Our associations cooperated with the Department of Justice and the OEO in conducting the National Conference on Law and Poverty in June of last year. We believe that you would be especially interested in the conference's closing address by Mr. Lewis F. Powell, Jr., President of the American Bar Association, and offer a copy of Mr. Powell's remarks as Exhibit No. 4.

We are continuing the educational process through regional conferences cosponsored periodically in various parts of the country by the American Bar Association, the National Legal Aid and Defender Association, state and local bar associations, legal aid societies, and the Office of Economic Opportunity. The emphasis at these conferences is on practical "how-to-do-it" procedures. More than one hundred persons attended the first conference held in Chicago on March 19, drawing an attendance from five Midwestern states, Illinois, Indiana, Michigan, Ohio, and Wisconsin.

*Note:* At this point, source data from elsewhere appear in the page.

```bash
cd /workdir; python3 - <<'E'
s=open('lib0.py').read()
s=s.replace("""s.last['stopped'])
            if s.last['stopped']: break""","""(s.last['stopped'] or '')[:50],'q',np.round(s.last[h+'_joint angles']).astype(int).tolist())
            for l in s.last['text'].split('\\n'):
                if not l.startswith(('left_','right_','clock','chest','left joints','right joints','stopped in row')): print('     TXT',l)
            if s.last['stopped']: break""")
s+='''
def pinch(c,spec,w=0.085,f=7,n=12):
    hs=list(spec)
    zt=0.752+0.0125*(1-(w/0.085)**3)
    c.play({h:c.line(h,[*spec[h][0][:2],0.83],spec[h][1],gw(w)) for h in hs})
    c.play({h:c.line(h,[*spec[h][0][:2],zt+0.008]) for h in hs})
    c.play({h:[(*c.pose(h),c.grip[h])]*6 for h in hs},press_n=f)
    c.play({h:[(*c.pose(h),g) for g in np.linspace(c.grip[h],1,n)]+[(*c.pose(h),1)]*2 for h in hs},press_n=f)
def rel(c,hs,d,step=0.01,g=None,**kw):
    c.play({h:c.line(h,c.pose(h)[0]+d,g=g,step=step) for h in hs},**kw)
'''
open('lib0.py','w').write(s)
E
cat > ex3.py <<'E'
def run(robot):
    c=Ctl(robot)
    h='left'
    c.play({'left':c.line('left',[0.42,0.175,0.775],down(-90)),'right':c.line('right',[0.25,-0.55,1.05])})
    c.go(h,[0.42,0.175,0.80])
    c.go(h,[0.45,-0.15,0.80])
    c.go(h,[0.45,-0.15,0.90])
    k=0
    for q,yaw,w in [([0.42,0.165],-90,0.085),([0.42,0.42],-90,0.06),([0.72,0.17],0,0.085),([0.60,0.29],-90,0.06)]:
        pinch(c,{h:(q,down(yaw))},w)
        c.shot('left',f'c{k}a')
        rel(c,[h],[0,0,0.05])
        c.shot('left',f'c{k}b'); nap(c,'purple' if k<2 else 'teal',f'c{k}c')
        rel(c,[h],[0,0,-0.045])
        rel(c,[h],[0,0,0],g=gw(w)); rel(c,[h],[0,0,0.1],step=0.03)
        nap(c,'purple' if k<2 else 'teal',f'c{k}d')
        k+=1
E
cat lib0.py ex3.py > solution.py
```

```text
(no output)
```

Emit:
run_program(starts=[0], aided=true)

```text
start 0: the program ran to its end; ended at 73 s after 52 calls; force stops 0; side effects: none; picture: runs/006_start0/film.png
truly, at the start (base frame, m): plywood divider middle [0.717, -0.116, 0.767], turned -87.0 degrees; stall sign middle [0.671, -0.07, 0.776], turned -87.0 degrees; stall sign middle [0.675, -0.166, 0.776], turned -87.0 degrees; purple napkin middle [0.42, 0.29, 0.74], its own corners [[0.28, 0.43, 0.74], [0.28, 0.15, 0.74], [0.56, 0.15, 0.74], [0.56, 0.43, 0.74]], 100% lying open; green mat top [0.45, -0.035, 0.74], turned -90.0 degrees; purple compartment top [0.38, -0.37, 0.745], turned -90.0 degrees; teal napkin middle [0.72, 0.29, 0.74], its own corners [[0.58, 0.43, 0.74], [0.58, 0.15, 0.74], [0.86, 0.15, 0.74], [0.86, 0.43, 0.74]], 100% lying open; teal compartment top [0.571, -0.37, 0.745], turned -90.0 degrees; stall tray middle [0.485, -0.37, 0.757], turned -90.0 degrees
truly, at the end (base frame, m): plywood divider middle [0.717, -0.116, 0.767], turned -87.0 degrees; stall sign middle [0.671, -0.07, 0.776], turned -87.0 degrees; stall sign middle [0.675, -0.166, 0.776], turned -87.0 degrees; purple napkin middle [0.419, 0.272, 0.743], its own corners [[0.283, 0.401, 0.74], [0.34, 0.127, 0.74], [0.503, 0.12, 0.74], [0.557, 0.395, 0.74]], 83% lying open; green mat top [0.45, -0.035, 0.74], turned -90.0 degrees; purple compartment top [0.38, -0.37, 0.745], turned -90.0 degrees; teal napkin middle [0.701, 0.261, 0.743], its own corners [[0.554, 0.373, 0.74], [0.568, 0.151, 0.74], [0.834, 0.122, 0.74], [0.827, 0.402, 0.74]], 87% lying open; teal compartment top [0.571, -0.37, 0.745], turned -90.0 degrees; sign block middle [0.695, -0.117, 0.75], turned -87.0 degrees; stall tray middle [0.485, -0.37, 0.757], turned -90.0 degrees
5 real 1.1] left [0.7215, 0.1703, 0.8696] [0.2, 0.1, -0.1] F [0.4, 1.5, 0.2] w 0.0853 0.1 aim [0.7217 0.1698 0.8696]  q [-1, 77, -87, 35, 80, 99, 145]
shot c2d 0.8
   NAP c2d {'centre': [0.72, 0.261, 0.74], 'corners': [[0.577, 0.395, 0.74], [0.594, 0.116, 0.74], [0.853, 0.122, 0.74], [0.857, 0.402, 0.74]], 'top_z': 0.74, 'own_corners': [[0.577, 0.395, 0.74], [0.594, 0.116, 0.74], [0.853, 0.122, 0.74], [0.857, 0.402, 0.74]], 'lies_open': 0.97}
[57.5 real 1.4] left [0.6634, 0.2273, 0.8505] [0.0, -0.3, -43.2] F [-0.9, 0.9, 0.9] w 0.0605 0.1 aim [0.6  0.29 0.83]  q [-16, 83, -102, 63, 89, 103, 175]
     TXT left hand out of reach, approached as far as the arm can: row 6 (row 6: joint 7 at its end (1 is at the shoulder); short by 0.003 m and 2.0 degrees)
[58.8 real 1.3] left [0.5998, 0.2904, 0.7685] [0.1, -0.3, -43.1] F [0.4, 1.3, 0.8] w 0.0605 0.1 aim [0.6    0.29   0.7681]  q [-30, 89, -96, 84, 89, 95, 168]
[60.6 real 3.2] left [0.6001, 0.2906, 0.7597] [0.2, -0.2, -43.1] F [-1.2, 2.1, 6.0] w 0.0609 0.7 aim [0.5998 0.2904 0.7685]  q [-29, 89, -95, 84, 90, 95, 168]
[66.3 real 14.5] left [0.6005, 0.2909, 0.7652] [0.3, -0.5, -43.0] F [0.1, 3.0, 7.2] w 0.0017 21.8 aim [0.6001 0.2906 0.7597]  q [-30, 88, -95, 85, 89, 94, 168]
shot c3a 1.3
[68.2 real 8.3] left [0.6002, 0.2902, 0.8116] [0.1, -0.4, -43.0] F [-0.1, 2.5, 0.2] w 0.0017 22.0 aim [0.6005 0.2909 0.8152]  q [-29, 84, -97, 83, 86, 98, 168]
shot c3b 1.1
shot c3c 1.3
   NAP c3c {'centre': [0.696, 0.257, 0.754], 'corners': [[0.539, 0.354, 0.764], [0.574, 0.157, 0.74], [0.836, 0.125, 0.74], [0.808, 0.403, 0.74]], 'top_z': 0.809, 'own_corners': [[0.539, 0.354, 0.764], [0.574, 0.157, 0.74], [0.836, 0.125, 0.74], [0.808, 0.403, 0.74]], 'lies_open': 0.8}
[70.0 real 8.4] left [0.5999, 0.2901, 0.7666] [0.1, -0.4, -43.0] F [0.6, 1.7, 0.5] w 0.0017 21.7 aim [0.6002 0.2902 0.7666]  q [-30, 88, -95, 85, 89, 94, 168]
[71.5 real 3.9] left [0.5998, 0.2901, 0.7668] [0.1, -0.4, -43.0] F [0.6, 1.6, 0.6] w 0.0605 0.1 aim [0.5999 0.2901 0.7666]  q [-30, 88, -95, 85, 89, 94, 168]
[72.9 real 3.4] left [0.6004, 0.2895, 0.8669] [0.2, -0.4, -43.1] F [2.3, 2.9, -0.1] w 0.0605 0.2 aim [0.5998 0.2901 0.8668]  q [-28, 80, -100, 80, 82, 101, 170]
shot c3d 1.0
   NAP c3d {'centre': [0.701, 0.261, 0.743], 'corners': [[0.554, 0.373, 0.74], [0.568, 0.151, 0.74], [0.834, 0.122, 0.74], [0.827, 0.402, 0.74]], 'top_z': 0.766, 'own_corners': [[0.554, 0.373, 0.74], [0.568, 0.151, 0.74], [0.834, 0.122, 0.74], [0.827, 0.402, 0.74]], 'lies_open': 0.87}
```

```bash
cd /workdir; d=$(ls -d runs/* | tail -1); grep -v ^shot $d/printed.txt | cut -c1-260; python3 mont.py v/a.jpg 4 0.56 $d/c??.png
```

The second regional conference was conducted on March 24 and 25 in Austin, Texas. Jointly sponsoring this meeting were the State Bar of Texas, the American Bar Association, the University of Texas School of Law, and the Office of Economic Opportunity. More than two hundred persons from five states, Arkansas, Louisiana, New Mexico, Oklahoma, and Texas, attended.

On May 7, a similar conference was held in Portland, Oregon, under the sponsorship of the Oregon State Bar, the Multnomah County Bar Association, the American Bar Association, the Office of Economic Opportunity, and the National Legal Aid and Defender Association. A Southeastern conference is scheduled to be held next month in Atlanta, Georgia.

So that you will know of the wide range of subjects considered at these conferences, and the high calibre of the speakers, we are submitting the programs of each as Exhibit No. 5.

We have cited these specific examples of action by our organizations as evidence of the profession's strong desire to assure the success of the Legal Services Program of the Office of Economic Opportunity. High quality and effective legal services are absolutely vital to the success of the overall Economic Opportunity program.

The various publications of our respective organizations have given continued news coverage to the Legal Services Program. In these publications, state and local bar associations, legal aid societies and individual lawyers have been urged to participate in the development of federally financed programs and have been kept thoroughly up-to-date on the progress throughout the nation.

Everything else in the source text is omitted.